December 2022 Q&A: Readers’ questions answered

Nov. 22, 2022

An issue that comes up for me again and again are questions from primary care physicians about interpreting positive drug screens and reflex confirmatory testing. Is there a table or quick reference that would explain what metabolites are commonly seen in patients taking different (and sometimes multiple) pain formulations? Often a doctor is prescribing one drug, but suspects the patient is taking that and others. What substances can cause false positives in drug testing? Sometimes a physician contacts me when they tell the patient that their testing suggests additional drugs and the patient disagrees, perhaps suggesting that supplements or other medications might be responsible.

Any assistance would be appreciated.

Determining when to test for drugs of abuse (DOA), which test to use, and how to interpret test results is unavoidably complex and belies the simplicity of the reported results. Clinicians should be encouraged to become familiar with important aspects of testing for DOA as there are some basic concepts that can be helpful. First, become familiar with appropriate indications for testing to maximize the clinical value of such testing and to reduce the chances of unintended consequence. Common testing scenarios include drug treatment programs, pain management programs, and psychiatric treatment. These scenarios involve patients with a higher pre-test probability, which reduces the relative likelihood of a false positive result when compared to testing done on individuals with low pre-test probability.

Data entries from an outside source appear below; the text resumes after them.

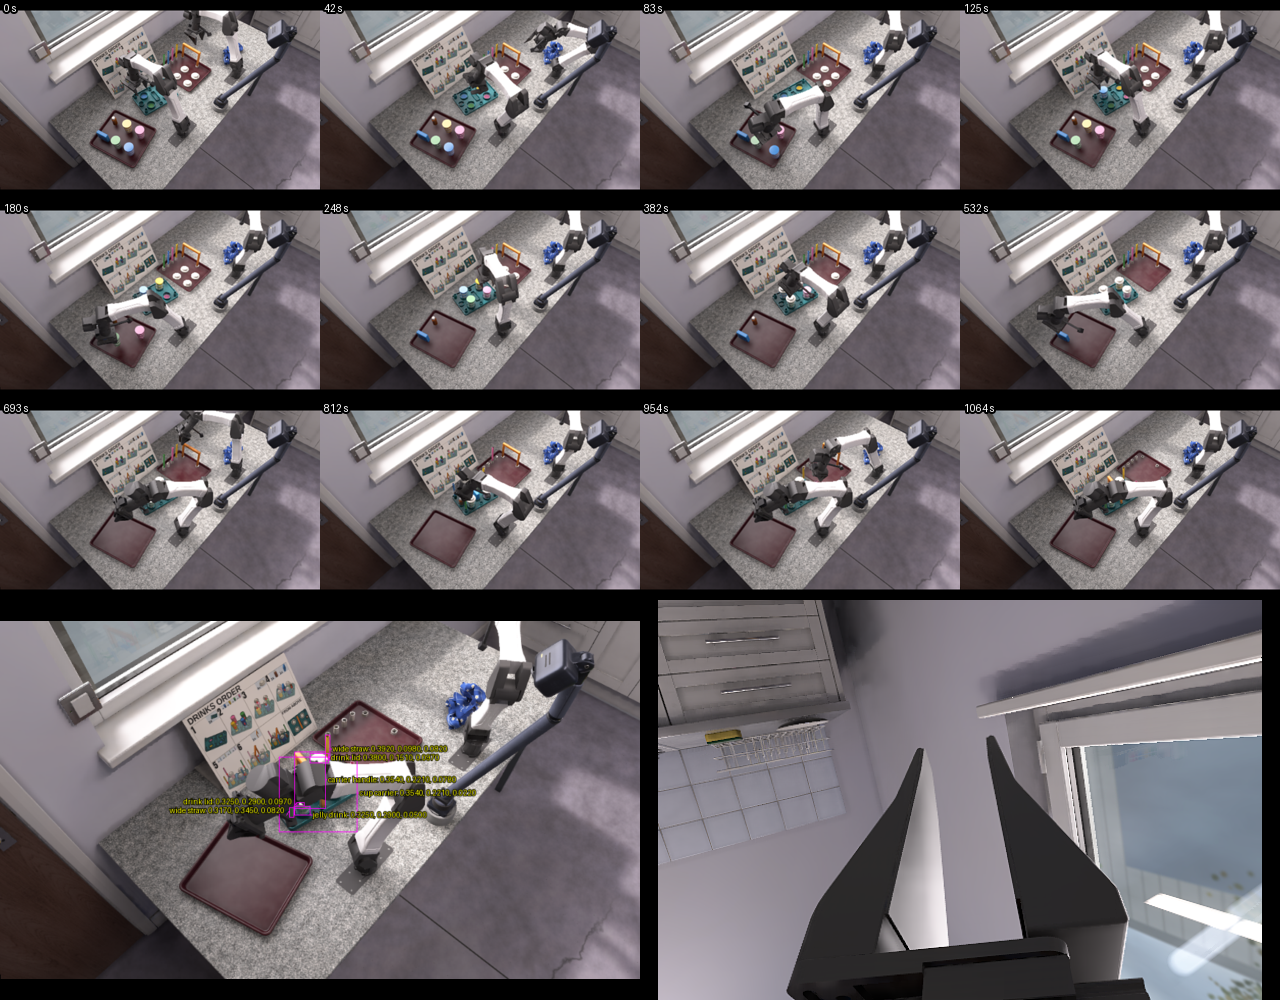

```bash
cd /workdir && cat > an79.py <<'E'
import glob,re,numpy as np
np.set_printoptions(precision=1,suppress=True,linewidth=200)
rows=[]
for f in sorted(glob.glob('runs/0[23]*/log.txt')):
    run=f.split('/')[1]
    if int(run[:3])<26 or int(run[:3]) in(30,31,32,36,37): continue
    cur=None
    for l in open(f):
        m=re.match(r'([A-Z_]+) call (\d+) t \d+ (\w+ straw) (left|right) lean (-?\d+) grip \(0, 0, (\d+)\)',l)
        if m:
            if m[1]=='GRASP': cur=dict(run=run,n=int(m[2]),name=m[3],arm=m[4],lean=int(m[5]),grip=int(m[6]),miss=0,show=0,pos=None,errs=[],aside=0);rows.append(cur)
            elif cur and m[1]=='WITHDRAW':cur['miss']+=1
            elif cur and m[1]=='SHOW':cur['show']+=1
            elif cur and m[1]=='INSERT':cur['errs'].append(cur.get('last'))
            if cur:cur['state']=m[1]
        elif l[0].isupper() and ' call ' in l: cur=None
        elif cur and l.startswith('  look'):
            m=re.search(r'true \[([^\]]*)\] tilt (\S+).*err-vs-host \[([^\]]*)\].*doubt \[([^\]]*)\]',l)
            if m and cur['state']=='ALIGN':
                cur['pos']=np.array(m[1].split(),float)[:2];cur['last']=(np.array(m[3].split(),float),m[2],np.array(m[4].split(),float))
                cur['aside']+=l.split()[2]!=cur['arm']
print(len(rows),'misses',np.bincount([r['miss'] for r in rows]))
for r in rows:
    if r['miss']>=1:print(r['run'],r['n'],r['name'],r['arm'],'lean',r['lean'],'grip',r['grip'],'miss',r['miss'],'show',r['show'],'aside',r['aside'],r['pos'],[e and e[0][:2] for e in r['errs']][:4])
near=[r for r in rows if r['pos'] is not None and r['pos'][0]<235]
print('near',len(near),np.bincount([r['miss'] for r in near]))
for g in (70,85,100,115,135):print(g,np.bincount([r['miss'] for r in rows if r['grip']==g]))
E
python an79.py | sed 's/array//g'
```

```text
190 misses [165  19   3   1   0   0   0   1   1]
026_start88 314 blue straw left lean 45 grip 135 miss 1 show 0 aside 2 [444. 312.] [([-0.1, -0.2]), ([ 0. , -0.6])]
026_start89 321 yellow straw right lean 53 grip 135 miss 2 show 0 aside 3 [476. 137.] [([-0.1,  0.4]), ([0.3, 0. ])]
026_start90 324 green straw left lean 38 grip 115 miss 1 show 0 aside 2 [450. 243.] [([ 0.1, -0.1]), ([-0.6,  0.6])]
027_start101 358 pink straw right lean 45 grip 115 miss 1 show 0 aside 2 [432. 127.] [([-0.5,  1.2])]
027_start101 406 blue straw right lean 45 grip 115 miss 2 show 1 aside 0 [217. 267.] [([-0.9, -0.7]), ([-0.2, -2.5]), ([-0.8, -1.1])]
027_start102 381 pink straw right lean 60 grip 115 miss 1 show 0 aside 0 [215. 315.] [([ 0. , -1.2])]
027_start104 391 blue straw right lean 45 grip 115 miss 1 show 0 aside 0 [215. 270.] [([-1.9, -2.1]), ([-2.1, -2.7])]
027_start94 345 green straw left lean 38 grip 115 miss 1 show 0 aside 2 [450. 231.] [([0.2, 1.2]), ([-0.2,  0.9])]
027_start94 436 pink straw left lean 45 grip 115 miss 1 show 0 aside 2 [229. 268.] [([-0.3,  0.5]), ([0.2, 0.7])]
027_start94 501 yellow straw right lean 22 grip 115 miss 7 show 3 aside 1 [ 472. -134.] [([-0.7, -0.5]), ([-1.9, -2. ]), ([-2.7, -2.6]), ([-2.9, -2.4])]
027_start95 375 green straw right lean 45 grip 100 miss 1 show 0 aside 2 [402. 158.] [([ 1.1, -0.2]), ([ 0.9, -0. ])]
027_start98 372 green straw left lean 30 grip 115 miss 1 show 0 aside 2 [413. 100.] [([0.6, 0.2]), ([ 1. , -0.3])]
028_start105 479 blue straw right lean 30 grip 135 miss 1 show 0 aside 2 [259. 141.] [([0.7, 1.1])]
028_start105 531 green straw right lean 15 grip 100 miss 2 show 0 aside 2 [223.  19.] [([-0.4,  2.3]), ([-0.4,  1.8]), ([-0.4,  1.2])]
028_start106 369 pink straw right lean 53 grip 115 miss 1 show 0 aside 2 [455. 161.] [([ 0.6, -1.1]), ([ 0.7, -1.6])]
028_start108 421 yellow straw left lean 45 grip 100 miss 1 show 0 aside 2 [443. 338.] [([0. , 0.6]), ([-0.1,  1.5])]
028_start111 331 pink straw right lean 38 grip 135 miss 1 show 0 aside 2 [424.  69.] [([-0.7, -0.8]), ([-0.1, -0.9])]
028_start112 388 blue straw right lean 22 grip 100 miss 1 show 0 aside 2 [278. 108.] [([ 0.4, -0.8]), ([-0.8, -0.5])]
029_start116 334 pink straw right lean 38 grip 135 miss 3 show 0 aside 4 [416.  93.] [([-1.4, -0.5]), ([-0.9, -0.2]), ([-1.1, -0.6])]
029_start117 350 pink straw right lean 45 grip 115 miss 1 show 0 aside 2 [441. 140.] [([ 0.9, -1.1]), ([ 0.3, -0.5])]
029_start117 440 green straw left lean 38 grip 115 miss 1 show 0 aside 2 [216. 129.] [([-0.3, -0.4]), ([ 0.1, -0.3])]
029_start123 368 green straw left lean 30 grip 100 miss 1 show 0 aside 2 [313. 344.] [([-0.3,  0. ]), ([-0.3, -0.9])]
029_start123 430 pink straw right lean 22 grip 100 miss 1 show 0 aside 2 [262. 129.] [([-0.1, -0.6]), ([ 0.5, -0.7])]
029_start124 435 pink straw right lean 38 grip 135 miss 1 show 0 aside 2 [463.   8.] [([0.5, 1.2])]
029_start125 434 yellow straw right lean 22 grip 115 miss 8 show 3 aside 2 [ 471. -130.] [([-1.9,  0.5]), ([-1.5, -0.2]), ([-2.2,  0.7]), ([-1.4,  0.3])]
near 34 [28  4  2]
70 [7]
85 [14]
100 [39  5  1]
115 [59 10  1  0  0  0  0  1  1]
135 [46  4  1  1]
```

Second, in order to correctly interpret the results of DOA testing, it is important to understand the limitations of DOA testing, which is most often conducted via highly sensitive laboratory immunoassays. For example, these tests do not definitively prove that active intoxication is present, since sensitive immunoassays may detect the presence of levels below that which are associated with intoxication. Also, there are a number of potential causes for false positives that clinicians should become familiar with. When necessary, confirmation testing with chromatography or gas chromatography/mass spectrometry should be ordered to provide certainty, however, clinicians should be aware that such confirmation requires additional time as these methods are not as fast as automated immunoassays. Also, point-of-care tests may not be as accurate as laboratory-based immunoassay testing as numerous publications have demonstrated performance estimates that underperform labeled claims. Finally, false negative results are possible due to patient subversion techniques such as through the use of masking agents, attempts to dilute the urine via either ingestion or addition of water, addition of adulterants, and switching urine specimens.

Clinicians should be encouraged to advance their knowledge of this topic to aid in test ordering and results interpretation. There are good resources available to clinicians to advance their understanding such as a recent review article that appeared recently in the Am Fam Physician medical journal (https://www.aafp.org/pubs/afp/issues/2019/0101/p33.html) as well as a number of resources at the webpage of the National Institute on Drug Abuse (https://nida.nih.gov/nidamed-medical-health-professionals/health-professions-education/cmece-activities).

As a fully vaccinated, retired medical laboratory technologist, I have family and friends who question the need to be vaccinated against COVID-19. What are the best ways for persons like me to help counter their fears and advocate for the value of being vaccinated?

Many thanks for revival of a Q&A column in MLO!

It’s not altogether surprising that people may have grown weary about COVID-19 given the extremely stressful experience that societies around the world have experienced in the past few years. However, we have to be careful not to allow pandemic fatigue to inaccurately color the importance of vaccination. The data is conclusive that COVID-19 vaccination reduces likelihood of severe disease and bad outcomes particularly for those at increased risk. When one considers the fact that the currently circulating Omicron subvariants of SARS-CoV-2 are among the most contagious and transmissible viruses that humans encounter today, it is reasonable to view infection and/or exposure as a question of when not if. With this in mind, people need to decide how they will obtain their immunity, either via immunization or infection. Immunization, with several hundreds of millions of doses administered to date, has a well described safety profile with more predictable outcomes than what may be experienced with actual infection. People who are reluctant to obtain vaccination should be encouraged to become educated about the safety profile of vaccines as well as the risk factors associated with severe disease to help them make a more informed decision and to more effectively manage personal risk. The CDC has good resources to help people understand their risk, which can be found at this website: https://www.cdc.gov/coronavirus/2019-ncov/your-health/understanding-risk.html.

I saw in your bio that you co-led the efforts to create the Quantitative Safety Division in the Center for Drug Evaluation and Research (CDER). Could you please explain what “quantitative safety” is?

Quantitative safety is a descriptor for a drug safety division that was created in CDER at FDA for the purpose of performing advanced quantitative evaluation of drug safety signals utilizing techniques such as meta-analysis and Bayesian analysis. FDA receives large amounts of high-quality phase 3 clinical trials and is in a unique position to utilize this data for the purposes of answering important safety questions.